Robert Batson

“I have been coming to Taos on a regular basis for 50 years. Every year I have to go out to the church and check on it. It is fascinating because it is different every visit because of the day, time, season and weather conditions of each visit.
I always seem to be coming back to it to paint or draw.”
​Robert Batson is an artist and retired architect who was born and raised in the Dallas, Texas area. He has been coming to Taos for over 40 years to relax, paint and draw. He has been drawing and painting for as long as he can remember and as a kid a new coloring book and box of Crayola crayons made him a happy boy. He has a Bachelor of Architecture degree from Texas Tech University and a Master of Arts degree from the University of Dallas. In his professional life he practiced architecture and taught architecture, art and art history. He is also a theatre set designer and has designed over 150 shows over the last 40 years for several theatres in the Dallas area.
Since retiring he enjoys drawing, painting, reading, cooking and NETFLIX.

He has traveled to China, France, Spain, Switzerland, Mexico, Guatemala and, his favorite, Peru. (He spent several years in Peru researching Inca architecture, which resulted in illustrations for two books on the subject.) The many photographs he has taken have inspired his paintings and drawings. He hopes to visit Florence, Italy in 2016 and thinks he can probably find something to draw there, not to mention the chance to see one of his favorite works of art – Donatello’s DAVID. He has explored most of the roads and backroads of the Taos/Santa Fe area.
The landscape, churches, old barns and houses, and rusty, old trucks are subjects of the watercolors and colored pencil drawings he is currently doing.

He has recently begun to rediscover the possibilities of chalk pastels and oil pastels, doing a series of small drawings of the aspen trees in the Taos Ski Valley as they turn in September and October.

Robert has worked in almost every painting and drawing medium. While working on his Master’s degree he did landscape-based abstract oil paintings and marker drawings, but now he is a “realist”.
The paintings and drawings he is doing now reflect his interest in color, texture, light, shade and shadow as well as architectural forms, symbols, building types and details.

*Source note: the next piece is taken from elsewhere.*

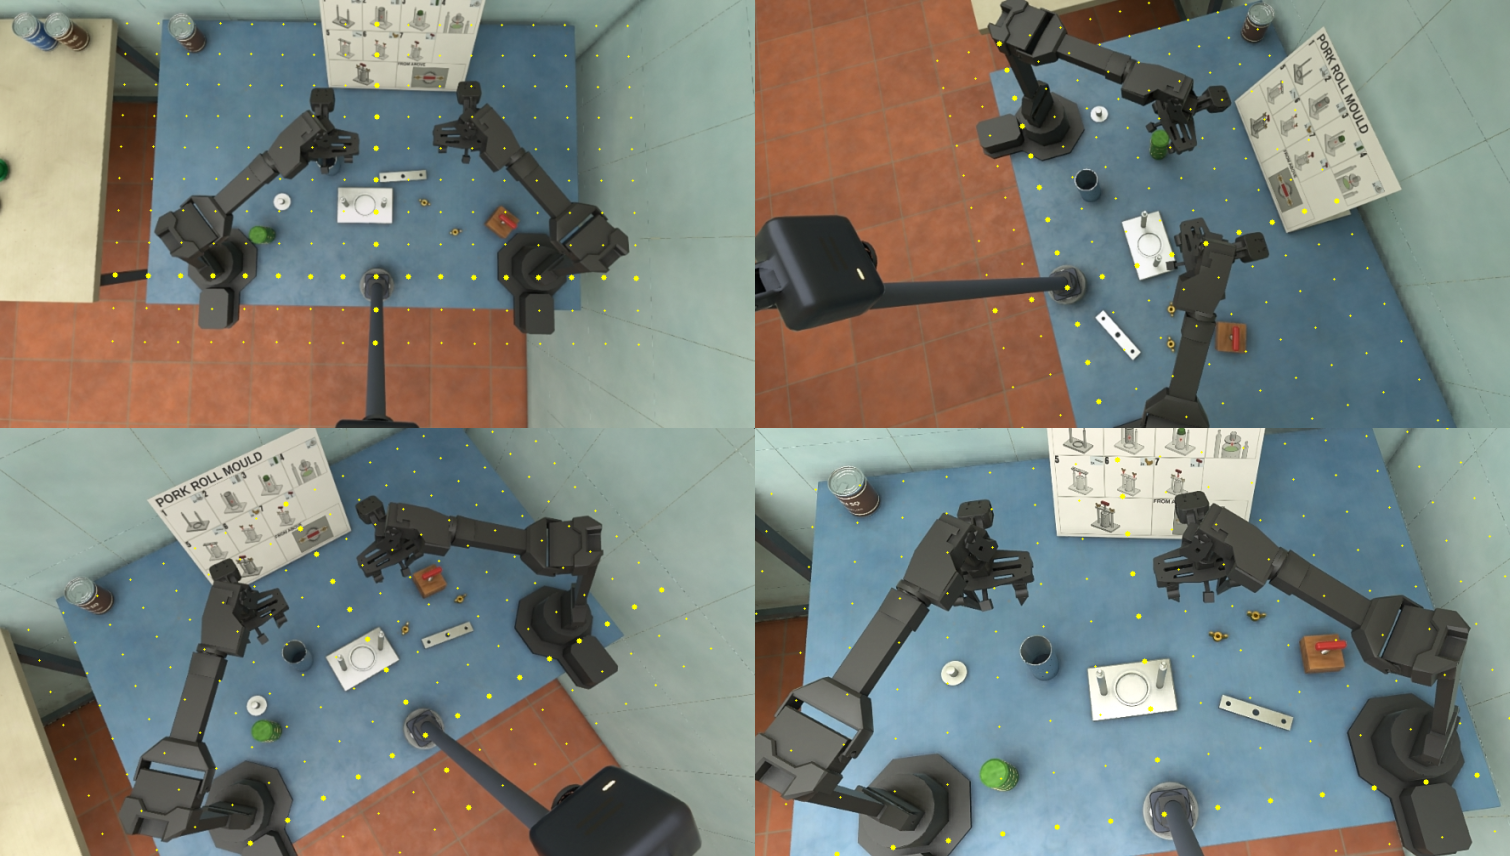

As a watercolor artist he enjoys “pure” watercolor painting, but also likes to combine the paint with other mediums, especially colored pencil which he uses to bring out, and use, the texture of a good watercolor paper.
He also uses the pencils to “enhance” the textures he is trying to depict. It is a technique he developed as an architect doing renderings of buildings for himself and other architects.

Robert does not know if he has a philosophy about art except – “I can’t not do it.”